About
Elaina Kay comes by her self-reliance naturally. She grew up on her family’s ranch in Wichita Falls, Texas, south of the Oklahoma border known as “Texoma”. Up at 4 a.m. every day, she rode cutting horses, worked cattle, and did any other chore in between. “There was always something to do––being lazy wasn’t an option,” she says. “Then, it was a pain in my ass, but now, I appreciate it.”
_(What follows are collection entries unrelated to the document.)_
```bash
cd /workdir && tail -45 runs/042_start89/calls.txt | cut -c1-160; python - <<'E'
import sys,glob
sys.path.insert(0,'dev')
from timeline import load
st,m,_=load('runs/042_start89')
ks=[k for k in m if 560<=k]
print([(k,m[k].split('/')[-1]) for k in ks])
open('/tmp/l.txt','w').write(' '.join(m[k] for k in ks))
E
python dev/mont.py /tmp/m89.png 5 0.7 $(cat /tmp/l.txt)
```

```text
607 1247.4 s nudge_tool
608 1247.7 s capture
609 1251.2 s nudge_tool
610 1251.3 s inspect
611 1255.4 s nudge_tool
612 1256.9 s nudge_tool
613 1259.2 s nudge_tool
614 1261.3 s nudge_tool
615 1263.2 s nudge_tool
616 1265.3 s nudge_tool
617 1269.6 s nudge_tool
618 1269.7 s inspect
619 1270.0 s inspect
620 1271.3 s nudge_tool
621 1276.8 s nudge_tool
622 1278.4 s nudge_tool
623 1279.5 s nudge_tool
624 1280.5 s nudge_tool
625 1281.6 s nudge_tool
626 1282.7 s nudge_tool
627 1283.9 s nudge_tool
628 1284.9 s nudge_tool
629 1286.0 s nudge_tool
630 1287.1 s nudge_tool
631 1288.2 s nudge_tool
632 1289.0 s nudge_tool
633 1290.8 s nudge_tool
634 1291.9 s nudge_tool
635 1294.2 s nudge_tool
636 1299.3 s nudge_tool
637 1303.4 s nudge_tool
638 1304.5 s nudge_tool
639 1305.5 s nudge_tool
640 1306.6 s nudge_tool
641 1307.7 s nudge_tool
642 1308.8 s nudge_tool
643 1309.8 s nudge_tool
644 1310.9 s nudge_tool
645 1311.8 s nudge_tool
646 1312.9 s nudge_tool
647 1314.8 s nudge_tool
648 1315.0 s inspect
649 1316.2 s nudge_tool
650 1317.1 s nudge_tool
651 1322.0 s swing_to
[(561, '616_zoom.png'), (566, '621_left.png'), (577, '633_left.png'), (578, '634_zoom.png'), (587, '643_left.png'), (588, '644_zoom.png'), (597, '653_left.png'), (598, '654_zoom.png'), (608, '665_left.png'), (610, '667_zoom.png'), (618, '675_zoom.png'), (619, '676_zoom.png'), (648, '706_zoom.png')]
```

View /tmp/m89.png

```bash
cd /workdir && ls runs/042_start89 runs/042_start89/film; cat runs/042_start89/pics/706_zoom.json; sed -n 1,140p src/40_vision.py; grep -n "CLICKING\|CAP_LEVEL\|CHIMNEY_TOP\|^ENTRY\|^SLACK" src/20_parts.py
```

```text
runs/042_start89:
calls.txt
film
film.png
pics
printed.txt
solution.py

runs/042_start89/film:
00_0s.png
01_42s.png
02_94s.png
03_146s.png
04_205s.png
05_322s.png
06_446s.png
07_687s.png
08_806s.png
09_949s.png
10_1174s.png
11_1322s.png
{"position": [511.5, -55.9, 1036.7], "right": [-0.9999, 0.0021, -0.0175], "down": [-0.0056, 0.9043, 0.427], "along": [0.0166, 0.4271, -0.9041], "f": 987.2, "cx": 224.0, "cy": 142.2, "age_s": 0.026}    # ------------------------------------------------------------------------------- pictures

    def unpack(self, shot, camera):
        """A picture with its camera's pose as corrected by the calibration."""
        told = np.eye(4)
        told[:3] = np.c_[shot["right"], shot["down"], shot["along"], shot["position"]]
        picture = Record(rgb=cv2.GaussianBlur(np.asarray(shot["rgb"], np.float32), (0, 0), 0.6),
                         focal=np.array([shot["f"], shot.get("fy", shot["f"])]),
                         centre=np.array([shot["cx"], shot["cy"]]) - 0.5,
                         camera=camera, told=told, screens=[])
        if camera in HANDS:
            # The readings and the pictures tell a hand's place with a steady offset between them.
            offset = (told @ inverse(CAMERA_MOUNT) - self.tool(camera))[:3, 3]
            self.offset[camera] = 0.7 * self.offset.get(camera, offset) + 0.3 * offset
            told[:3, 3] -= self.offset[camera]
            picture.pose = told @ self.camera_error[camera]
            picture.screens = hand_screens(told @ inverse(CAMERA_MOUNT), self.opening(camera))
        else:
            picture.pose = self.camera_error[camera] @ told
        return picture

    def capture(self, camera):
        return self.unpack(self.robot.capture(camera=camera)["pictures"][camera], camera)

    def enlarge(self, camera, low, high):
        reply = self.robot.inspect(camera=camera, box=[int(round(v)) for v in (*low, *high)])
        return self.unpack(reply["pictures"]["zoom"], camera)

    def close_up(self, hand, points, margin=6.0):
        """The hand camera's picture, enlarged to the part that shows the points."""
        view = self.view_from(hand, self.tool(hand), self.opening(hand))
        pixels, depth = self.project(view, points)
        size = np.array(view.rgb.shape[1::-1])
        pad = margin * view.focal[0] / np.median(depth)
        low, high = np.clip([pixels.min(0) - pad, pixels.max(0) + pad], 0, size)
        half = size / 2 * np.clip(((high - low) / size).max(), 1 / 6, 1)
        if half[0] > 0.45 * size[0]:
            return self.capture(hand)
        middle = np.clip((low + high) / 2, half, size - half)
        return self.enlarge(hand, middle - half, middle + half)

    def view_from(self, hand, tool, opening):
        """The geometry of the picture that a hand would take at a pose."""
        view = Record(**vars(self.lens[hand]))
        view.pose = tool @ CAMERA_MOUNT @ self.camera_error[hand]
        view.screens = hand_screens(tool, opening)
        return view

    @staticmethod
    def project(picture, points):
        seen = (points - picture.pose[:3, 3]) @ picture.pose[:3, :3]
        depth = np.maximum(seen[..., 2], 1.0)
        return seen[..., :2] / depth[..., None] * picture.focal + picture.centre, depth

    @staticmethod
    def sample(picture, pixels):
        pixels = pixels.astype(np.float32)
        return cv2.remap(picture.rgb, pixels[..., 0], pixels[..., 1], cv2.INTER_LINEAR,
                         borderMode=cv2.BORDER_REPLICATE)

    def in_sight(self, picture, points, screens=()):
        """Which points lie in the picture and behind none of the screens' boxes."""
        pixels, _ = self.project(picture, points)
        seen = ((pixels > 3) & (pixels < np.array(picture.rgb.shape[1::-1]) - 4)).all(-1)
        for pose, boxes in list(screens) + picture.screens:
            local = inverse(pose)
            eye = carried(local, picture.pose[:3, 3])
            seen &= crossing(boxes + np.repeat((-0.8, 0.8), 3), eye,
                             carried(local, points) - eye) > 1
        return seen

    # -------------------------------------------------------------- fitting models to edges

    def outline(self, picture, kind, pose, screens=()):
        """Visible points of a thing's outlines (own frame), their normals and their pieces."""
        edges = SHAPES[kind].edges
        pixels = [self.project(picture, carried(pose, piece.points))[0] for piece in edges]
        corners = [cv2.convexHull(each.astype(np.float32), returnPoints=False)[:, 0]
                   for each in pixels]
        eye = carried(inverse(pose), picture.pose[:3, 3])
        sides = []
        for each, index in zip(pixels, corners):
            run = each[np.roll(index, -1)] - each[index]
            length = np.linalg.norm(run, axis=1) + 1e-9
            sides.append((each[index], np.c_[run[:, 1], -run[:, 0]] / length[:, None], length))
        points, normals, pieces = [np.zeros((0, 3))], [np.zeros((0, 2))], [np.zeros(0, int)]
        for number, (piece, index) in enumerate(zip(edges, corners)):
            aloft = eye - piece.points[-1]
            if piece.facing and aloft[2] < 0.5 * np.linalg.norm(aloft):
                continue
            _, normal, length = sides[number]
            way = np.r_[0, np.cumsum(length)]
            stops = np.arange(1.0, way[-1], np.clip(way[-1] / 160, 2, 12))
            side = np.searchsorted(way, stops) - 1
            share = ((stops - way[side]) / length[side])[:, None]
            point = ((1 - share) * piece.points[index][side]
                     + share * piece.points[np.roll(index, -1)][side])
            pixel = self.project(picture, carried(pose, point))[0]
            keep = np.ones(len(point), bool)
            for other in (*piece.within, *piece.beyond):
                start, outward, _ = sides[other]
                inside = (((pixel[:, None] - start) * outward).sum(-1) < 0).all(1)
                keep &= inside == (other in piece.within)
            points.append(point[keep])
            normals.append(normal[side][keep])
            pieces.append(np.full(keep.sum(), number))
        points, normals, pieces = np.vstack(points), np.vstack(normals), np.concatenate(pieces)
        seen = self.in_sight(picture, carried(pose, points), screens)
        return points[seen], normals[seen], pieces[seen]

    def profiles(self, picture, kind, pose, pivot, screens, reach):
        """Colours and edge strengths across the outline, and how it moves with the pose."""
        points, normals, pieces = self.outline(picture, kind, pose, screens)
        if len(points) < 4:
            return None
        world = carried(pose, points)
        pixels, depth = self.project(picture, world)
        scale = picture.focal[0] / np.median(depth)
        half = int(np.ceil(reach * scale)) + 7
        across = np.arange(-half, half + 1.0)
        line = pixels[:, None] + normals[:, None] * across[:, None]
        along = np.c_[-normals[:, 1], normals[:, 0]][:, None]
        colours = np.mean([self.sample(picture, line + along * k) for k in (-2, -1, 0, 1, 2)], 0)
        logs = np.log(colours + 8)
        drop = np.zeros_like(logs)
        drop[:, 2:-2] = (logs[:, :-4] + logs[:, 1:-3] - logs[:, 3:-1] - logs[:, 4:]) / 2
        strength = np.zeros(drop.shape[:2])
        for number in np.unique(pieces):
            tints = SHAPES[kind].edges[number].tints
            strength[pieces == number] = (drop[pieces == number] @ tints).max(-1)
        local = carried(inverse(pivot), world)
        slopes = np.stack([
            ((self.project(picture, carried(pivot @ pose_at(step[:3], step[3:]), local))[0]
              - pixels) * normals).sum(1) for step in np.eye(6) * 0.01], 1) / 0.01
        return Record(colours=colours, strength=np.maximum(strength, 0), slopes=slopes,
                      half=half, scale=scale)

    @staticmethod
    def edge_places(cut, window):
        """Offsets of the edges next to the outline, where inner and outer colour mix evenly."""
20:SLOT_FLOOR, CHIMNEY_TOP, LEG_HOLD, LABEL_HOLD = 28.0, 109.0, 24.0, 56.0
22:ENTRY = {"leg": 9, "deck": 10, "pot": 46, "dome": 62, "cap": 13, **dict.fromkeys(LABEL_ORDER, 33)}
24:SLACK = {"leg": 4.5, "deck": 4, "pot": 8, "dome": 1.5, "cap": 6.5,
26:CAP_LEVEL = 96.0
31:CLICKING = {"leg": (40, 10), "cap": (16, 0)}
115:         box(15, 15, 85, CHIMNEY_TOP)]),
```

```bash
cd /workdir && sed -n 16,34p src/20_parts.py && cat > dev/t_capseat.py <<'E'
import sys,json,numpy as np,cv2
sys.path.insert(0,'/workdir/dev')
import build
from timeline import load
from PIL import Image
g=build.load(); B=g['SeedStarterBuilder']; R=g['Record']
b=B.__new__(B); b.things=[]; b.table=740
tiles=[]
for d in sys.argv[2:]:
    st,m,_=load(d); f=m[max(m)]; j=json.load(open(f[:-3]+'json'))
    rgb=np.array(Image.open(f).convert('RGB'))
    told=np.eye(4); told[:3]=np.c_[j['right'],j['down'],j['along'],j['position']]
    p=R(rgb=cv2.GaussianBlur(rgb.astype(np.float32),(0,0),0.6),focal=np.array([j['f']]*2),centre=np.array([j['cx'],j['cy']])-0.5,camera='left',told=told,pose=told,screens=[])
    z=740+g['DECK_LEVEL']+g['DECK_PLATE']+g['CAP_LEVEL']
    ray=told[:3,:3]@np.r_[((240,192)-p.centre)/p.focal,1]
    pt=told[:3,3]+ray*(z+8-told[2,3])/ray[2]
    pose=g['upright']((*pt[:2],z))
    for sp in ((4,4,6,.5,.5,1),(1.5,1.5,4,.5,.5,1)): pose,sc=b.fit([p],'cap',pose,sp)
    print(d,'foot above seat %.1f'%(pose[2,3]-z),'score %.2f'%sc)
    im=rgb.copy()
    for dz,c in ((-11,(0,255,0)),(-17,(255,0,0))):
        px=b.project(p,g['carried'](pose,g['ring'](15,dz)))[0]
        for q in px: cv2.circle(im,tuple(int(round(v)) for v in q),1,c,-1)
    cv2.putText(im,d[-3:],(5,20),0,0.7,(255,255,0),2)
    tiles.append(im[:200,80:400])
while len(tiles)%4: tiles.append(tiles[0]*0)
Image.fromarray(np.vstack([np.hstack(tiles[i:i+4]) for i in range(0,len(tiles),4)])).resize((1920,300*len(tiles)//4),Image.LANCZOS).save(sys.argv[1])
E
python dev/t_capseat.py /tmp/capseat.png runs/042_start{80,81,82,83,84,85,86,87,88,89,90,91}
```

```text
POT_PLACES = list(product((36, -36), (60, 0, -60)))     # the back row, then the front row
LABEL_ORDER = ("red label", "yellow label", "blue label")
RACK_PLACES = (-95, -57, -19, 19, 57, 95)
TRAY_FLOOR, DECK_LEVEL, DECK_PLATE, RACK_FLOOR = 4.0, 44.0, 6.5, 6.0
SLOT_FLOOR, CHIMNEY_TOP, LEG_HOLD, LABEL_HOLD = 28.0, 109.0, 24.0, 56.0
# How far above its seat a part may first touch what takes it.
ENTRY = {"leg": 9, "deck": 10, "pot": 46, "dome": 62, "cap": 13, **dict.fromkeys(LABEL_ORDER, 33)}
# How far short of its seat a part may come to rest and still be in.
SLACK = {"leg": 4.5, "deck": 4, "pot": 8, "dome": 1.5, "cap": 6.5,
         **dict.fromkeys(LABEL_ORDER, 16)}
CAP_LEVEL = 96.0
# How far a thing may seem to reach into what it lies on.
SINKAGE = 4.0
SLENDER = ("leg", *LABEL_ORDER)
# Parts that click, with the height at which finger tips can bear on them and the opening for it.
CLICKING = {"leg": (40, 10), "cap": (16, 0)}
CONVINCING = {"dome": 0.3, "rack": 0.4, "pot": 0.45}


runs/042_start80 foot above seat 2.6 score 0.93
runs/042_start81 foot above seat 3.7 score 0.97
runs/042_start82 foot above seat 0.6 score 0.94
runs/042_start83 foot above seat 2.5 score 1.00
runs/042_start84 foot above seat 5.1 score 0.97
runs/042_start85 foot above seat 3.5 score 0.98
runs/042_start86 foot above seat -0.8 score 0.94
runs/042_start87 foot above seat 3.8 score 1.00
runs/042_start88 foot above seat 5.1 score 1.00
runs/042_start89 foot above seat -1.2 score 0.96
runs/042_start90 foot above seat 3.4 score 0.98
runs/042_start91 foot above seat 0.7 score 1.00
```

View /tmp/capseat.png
In between working at dawn and dusk, Kay discovered music. Her grandmother, Memaw, noticed, and took her to perform at county fairs, beauty pageants, nursing homes, and everything in between. Kay remembers vividly when she began composing her own songs. They were living in a single-wide trailer while her dad built the family a new house. “He was stubborn and building it by himself,” she says. “He said, ‘We’ll be in this trailer for six months.’ Well, we ended up being there for about three years. I hated it. But now, I see I had more fun and more great memories living in that trailer. That is where I really started writing.” Country kids are the last to be dropped off, so on long bus rides home from school, she also took pen to paper.
For college, Kay loaded up two horses and her dog and headed to Tarleton State University, where she joined the rodeo team. “Rodeoing trained me to be on the road like I am now,” she says. “I was traveling then, too, just with horses instead of with long-haired dudes in a band.”
Kay’s album Issues, was produced by Paul Cauthen and Jeff Saenz and features fellow Lone Star State musicians the Texas Gentlemen as the backing band. Kay has been on the road supporting Rhett Miller of the Old 97’s, opened a handful of sold-out shows for Wynonna Judd, then headed out on a west coast tour with Jason Bolland & The Stragglers.
Currently a resident of Arlington, TX, Kay has been nominated for a Dallas Observer Music Award as well as a Central Track Music Honor for “Best Country Act”.
Kay’s talent doesn’t stop at music; she is a multi-faceted business woman and entrepreneur. She is currently a ranch realtor and founder of Cornbread and Country, an annual food and music festival at Sons of Hermann Hall, which is coming up for its sixth year in January.